Department of Laboratory Medicine, Changi General Hospital, 2 Simei Street 3, Singapore, 529889, Singapore.
Department of Cardiology, National Heart Center Singapore, 5 Hospital Drive, Singapore, 169609, Singapore.
Sci Rep. 2018 Oct 18;8(1):15409. doi: 10.1038/s41598-018-33850-9.

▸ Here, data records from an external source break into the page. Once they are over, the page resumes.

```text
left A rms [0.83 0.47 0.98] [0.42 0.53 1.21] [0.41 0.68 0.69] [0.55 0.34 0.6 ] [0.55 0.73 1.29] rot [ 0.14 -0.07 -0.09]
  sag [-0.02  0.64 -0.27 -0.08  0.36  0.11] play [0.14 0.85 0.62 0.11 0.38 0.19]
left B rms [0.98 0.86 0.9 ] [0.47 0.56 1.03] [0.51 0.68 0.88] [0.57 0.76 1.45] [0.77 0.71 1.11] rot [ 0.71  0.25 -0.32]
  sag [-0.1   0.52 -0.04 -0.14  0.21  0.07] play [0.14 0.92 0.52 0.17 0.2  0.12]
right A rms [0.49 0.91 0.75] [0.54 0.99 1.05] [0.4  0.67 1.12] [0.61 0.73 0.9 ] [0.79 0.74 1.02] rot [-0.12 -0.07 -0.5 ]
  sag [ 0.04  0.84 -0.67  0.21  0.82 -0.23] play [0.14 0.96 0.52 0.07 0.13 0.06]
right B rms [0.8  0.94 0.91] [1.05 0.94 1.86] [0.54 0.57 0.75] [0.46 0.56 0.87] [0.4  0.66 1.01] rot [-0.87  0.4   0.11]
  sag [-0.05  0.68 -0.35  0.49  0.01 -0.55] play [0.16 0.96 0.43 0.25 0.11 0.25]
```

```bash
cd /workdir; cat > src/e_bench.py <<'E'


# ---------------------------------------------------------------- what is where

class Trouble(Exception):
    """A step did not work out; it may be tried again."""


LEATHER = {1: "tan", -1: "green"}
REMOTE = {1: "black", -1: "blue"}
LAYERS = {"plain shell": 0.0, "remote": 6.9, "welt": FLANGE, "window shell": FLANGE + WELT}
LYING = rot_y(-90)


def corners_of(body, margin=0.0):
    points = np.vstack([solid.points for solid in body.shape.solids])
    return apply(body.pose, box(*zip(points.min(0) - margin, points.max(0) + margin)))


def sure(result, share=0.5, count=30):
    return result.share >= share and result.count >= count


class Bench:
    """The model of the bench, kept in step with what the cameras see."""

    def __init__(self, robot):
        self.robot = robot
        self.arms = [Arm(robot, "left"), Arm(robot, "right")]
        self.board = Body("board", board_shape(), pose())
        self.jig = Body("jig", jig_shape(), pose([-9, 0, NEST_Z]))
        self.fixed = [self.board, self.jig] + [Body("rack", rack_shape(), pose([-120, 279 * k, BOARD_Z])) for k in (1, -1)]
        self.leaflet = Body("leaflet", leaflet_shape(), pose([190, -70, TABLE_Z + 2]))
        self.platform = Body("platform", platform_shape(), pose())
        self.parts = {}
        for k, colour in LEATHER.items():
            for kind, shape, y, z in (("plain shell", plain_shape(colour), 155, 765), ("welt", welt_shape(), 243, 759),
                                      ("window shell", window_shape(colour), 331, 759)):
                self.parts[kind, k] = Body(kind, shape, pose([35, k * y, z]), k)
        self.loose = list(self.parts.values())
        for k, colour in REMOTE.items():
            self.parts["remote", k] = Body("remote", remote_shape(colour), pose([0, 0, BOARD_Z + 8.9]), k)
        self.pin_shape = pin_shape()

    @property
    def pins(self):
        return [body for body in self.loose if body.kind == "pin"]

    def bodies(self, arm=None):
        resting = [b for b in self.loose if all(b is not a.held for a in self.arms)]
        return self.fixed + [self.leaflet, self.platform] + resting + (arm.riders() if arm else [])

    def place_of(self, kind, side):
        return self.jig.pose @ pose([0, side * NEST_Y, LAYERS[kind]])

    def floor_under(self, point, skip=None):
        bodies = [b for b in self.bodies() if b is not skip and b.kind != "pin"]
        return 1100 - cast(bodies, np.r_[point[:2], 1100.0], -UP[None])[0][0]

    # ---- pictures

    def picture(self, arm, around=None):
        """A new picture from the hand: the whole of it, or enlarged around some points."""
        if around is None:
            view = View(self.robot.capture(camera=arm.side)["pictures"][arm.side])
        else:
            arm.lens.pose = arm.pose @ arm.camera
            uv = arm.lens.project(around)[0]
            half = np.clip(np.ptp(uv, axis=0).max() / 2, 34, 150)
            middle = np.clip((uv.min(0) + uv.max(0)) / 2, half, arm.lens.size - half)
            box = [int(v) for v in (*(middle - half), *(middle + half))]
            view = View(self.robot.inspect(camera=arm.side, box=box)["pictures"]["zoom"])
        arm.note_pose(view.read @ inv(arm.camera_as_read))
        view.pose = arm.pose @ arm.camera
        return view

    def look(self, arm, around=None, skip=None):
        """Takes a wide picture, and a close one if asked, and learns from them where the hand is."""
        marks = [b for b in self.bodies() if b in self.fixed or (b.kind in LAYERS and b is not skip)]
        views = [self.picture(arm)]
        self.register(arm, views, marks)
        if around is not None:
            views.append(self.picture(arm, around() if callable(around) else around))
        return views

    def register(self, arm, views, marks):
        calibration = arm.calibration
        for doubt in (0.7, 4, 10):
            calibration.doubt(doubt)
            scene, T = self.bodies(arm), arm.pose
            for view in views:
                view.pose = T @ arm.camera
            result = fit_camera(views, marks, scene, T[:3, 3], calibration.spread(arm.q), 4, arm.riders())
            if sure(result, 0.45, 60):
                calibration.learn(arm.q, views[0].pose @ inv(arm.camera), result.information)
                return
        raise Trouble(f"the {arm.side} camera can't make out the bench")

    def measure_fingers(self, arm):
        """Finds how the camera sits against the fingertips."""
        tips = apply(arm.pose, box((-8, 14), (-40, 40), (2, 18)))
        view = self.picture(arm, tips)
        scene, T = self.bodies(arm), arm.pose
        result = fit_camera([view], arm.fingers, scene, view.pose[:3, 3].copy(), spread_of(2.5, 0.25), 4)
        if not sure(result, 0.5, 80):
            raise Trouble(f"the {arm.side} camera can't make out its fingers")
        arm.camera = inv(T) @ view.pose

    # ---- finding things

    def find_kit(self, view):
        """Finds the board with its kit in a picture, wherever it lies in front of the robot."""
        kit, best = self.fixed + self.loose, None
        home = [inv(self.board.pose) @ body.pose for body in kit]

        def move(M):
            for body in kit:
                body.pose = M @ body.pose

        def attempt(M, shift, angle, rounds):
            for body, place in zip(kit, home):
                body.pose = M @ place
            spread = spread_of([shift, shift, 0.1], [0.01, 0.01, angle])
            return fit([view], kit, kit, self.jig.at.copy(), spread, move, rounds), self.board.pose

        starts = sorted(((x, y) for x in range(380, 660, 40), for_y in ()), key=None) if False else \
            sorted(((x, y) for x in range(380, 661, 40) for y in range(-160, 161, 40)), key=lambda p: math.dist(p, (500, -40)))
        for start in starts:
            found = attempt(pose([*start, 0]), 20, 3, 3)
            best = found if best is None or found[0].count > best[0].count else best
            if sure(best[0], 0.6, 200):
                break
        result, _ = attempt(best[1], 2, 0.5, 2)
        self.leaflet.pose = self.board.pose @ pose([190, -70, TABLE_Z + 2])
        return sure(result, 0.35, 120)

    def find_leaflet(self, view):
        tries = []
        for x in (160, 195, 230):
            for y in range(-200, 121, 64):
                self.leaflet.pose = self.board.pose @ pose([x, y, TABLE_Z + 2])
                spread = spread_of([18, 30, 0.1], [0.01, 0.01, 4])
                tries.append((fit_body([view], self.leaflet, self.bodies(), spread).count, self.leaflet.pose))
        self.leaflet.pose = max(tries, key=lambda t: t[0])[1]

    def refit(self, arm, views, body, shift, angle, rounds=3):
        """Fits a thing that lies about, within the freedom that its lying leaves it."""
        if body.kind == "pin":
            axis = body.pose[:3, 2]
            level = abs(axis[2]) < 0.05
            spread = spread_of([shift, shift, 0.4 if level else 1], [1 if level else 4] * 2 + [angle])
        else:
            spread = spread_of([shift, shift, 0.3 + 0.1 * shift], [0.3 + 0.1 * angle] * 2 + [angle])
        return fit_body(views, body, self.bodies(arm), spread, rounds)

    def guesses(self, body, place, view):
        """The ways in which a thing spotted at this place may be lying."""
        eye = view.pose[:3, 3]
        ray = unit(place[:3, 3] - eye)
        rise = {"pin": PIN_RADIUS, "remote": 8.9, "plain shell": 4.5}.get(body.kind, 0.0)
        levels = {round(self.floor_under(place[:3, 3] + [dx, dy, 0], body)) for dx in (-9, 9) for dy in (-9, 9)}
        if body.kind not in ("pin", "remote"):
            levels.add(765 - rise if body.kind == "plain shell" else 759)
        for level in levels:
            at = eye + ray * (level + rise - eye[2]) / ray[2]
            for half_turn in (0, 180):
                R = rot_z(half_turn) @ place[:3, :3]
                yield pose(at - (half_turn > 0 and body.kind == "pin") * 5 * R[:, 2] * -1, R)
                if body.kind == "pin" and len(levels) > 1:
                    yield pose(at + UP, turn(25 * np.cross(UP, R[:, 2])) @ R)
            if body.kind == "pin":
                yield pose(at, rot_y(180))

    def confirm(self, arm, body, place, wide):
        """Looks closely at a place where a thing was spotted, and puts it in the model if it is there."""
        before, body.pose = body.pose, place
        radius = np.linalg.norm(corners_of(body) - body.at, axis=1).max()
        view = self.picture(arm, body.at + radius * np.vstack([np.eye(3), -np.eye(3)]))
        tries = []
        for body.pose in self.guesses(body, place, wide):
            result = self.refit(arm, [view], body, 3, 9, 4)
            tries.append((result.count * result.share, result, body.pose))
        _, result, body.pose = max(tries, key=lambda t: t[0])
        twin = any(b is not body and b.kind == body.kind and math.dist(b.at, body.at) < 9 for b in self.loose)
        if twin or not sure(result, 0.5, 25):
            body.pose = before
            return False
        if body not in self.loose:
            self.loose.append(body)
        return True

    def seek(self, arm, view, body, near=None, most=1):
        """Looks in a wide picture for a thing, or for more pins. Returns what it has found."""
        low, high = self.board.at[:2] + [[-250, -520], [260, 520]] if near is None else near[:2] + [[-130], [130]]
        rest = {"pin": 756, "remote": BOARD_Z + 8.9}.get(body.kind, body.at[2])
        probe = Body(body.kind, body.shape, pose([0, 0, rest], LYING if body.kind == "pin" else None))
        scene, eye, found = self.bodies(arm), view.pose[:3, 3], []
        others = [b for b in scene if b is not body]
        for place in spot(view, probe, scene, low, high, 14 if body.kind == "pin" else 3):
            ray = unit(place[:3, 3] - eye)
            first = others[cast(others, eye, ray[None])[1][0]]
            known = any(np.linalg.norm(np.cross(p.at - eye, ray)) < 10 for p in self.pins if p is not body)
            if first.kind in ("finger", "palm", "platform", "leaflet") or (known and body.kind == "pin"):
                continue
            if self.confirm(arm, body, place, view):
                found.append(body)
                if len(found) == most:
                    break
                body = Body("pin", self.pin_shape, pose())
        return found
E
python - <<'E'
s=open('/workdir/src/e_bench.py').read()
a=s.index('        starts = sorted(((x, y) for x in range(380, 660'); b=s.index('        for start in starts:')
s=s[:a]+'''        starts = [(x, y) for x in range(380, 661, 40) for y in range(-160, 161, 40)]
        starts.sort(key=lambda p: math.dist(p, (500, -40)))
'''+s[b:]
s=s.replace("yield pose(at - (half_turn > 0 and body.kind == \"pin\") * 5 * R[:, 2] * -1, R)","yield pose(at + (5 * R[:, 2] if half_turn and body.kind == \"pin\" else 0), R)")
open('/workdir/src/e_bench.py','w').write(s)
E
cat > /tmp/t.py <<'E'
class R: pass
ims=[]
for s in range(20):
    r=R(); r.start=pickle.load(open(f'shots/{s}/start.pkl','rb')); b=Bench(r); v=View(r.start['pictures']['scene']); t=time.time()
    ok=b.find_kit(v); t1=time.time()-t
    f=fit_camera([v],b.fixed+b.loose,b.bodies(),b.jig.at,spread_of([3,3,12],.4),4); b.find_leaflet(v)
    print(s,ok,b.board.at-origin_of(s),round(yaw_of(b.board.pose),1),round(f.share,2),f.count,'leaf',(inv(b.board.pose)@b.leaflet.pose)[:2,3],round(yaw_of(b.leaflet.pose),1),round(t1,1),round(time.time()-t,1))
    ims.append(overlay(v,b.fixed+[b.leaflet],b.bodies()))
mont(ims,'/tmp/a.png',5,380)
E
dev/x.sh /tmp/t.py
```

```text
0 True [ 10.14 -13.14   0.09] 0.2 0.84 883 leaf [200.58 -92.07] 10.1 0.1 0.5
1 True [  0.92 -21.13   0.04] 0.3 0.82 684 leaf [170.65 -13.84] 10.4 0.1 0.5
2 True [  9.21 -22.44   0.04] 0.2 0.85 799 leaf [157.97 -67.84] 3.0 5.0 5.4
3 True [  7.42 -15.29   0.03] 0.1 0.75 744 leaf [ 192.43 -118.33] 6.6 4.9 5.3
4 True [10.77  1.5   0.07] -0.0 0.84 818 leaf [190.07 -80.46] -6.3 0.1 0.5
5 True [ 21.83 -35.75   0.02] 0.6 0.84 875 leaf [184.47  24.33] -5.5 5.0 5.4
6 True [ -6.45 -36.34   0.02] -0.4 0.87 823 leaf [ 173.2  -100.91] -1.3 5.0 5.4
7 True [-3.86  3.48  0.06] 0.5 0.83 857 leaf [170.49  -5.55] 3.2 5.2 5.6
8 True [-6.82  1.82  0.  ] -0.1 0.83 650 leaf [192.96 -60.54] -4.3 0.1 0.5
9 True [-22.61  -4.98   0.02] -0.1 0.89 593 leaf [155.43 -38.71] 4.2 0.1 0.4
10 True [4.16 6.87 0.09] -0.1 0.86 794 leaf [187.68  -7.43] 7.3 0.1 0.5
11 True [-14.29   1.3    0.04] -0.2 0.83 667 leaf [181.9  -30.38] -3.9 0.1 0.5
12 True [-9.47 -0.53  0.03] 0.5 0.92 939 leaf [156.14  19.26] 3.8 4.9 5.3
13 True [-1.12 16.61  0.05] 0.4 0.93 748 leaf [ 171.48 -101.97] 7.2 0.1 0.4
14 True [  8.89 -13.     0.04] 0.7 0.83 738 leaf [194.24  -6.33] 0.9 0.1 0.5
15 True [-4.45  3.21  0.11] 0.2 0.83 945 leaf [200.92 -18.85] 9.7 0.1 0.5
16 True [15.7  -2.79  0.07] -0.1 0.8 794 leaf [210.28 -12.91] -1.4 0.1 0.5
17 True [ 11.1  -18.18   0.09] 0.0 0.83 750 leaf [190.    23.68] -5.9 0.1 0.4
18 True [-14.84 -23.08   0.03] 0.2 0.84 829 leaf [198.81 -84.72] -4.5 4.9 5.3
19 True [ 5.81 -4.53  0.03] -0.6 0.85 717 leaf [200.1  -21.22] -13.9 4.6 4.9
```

The 99 percentile upper reference limits (URL) of high-sensitivity cardiac troponin (hs-cTn) in healthy subjects are essential for diagnosis and management of cardiovascular diseases. Unless screened stringently, subclinical disease affects the derived URL. In 779 healthy subjects(49% males; 17-88 years) screened by cardiovascular magnetic resonance (CMR), the gold standard for assessing cardiac volumes and myocardial mass; and estimated glomerular filtration rate (eGFR), the 99 percentile URL of hsTnT (Roche) and hs-cTnI (Abbott) were similar to the published URL. The overall 99 percentile URL of hsTnT and hsTnI were 15.2 and 21.2 ng/L, respectively; males had higher values than females (hsTnT: 16.8 versus 11.9 ng/L and hsTnI: 38.8 versus 14.4 ng/L). Correlation between hsTnT and hsTnI was modest (r = 0.45; p < 0.001). A larger proportion of healthy volunteers <60 years had detectable hsTnI compared to hsTnT (n = 534; 30.0% versus 18.3%, p < 0.001). Lower eGFR was an independent clinical determinant of hsTnT, but not hsTnI. Both hs-cTn concentrations were independently associated with myocardial mass and cardiac volumes (p < 0.01 for all), but only hsTnI was independently associated with CMR multi-directional strain measures and extent of LV trabeculations (p < 0.05 for all). Differences exist between hs-cTn assays and may influence their selection depending on cardiac conditions, patient population and local factors.
健康受试者中超敏心肌肌钙蛋白(hs-cTn)的 99%上限参考值(URL)对于心血管疾病的诊断和管理至关重要。除非进行严格筛查,否则亚临床疾病会影响得出的 URL。在通过心血管磁共振(CMR)筛选的 779 名健康受试者(49%为男性;年龄 17-88 岁)中,CMR 是评估心脏容积和心肌质量的金标准,同时还评估了估算肾小球滤过率(eGFR)。hsTnT(罗氏)和 hs-cTnI(雅培)的 99%URL 与已发表的 URL 相似。hsTnT 和 hs-cTnI 的总体 99%URL 分别为 15.2 和 21.2ng/L,男性的值高于女性(hsTnT:16.8 与 11.9ng/L 和 hs-cTnI:38.8 与 14.4ng/L)。hsTnT 与 hs-cTnI 之间的相关性中等(r=0.45;p<0.001)。与 hsTnT 相比,年龄<60 岁的健康志愿者中 hs-cTnI 的检出率更高(n=534;30.0%与 18.3%,p<0.001)。较低的 eGFR 是 hsTnT 的独立临床决定因素,但不是 hs-cTnI。两种 hs-cTn 浓度均与心肌质量和心脏容积独立相关(p<0.01),但只有 hs-cTnI 与 CMR 多方向应变指标和 LV 小梁化程度独立相关(p<0.05)。hs-cTn 检测之间存在差异,可能会影响它们的选择,具体取决于心脏状况、患者人群和当地因素。